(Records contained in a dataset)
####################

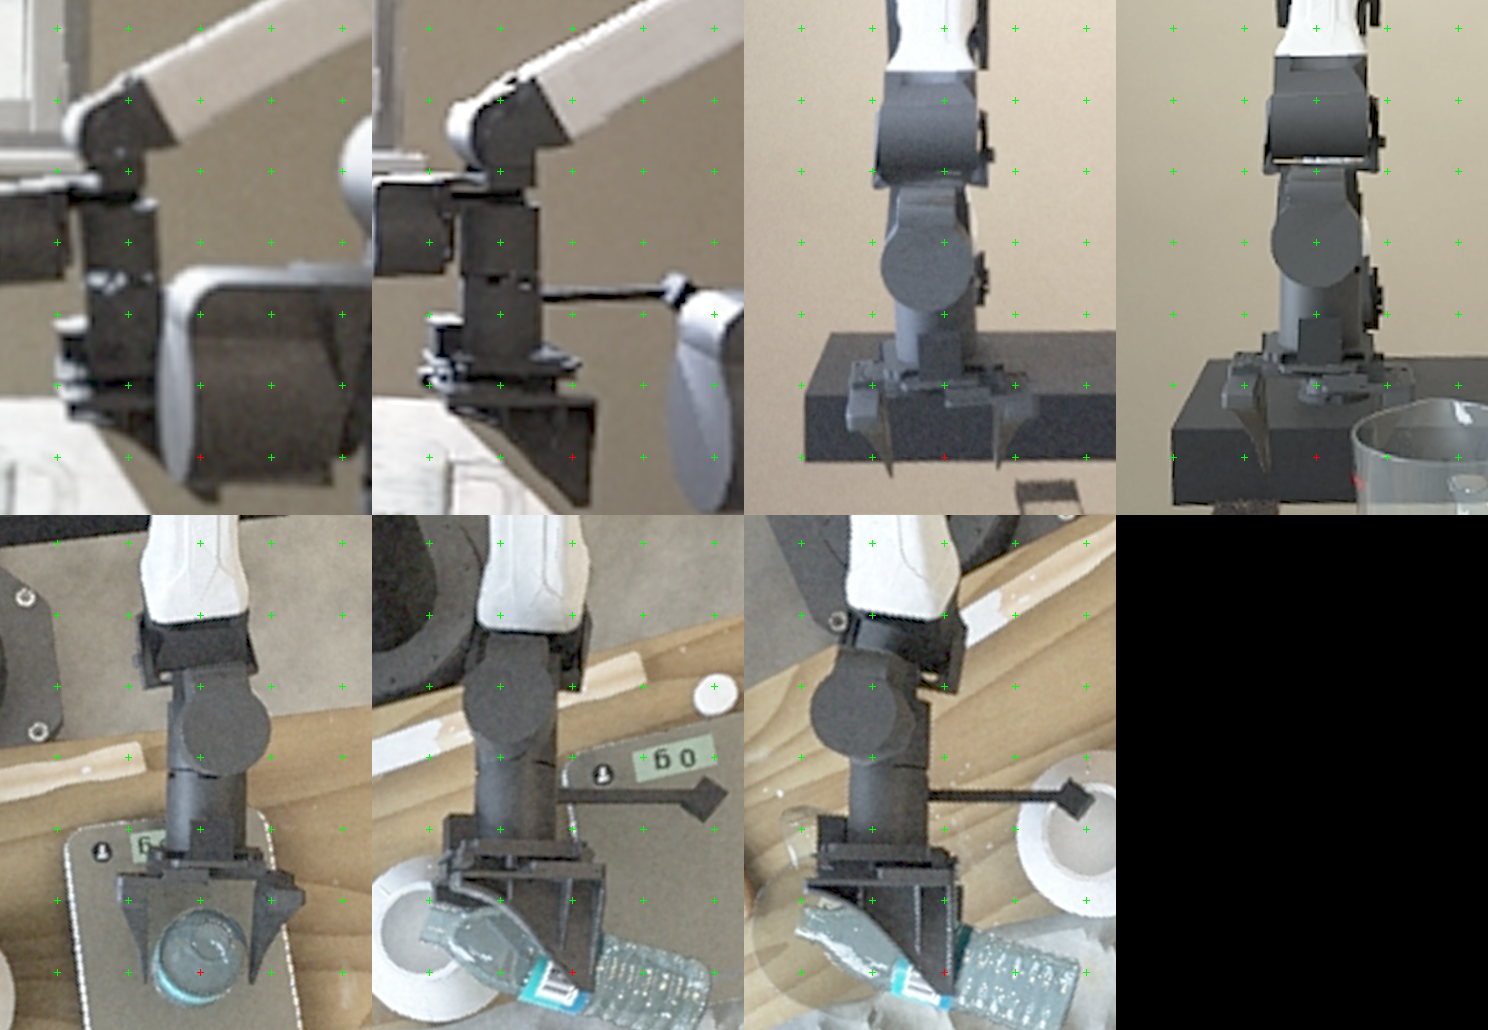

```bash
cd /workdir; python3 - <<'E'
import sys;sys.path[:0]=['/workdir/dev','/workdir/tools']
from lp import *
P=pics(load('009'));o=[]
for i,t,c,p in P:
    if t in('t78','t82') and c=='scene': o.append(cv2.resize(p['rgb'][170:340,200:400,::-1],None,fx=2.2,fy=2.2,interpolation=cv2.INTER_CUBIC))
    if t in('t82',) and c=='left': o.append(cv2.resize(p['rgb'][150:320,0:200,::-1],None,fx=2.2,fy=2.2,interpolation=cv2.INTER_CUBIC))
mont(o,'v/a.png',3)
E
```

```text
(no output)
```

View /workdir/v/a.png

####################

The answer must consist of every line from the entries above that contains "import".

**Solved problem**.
import sys;sys.path[:0]=['/workdir/dev','/workdir/tools']
from lp import *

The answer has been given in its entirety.